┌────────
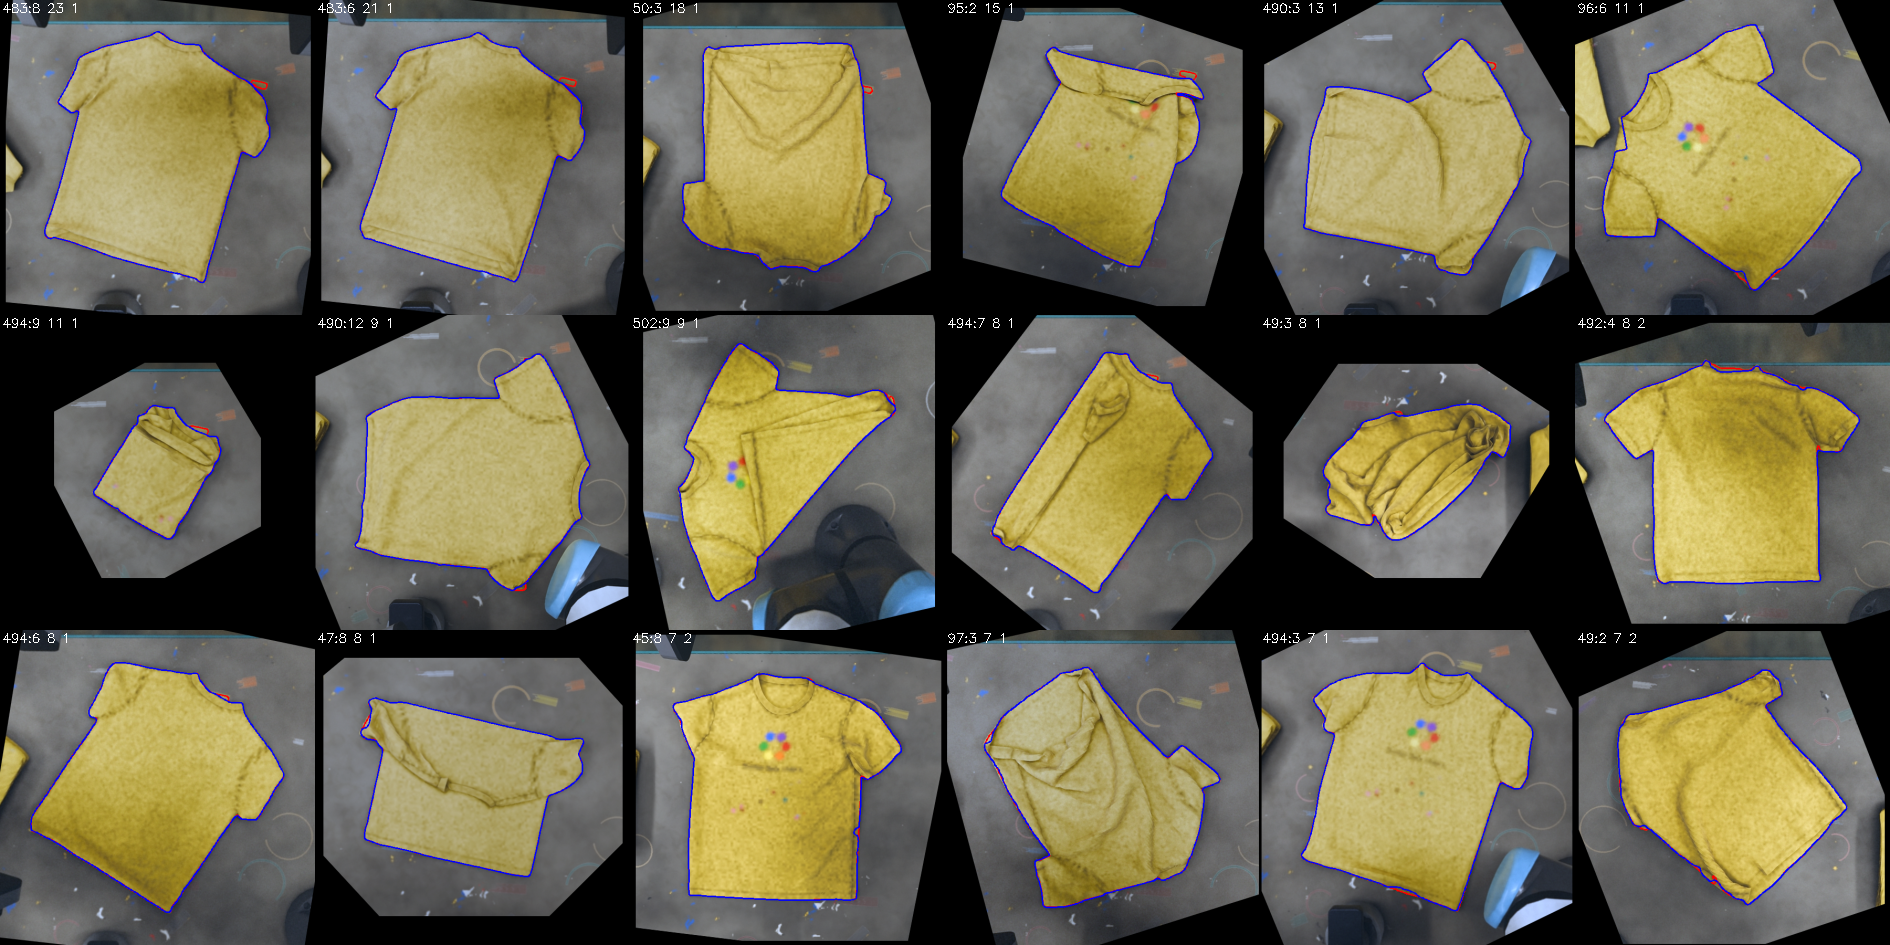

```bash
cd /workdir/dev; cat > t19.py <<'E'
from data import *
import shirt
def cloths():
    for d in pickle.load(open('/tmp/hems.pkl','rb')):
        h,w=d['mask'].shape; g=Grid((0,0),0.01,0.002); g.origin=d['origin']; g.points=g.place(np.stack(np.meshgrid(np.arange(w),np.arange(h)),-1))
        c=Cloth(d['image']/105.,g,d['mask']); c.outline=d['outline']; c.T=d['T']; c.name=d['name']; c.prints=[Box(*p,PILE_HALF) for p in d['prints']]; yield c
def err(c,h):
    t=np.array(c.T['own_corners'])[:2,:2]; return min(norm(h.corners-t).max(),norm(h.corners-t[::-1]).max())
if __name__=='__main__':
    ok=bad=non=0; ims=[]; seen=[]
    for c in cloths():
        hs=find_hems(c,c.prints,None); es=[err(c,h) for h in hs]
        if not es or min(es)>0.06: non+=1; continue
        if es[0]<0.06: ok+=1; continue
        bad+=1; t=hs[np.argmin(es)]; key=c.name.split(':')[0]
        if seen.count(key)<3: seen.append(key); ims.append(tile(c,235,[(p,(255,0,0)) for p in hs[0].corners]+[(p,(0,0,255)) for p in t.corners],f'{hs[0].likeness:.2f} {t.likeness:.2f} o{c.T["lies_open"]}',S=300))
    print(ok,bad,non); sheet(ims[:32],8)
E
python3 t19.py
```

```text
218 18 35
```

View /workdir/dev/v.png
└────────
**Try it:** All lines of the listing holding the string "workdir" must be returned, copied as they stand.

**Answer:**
cd /workdir/dev; cat > t19.py <<'E'
View /workdir/dev/v.png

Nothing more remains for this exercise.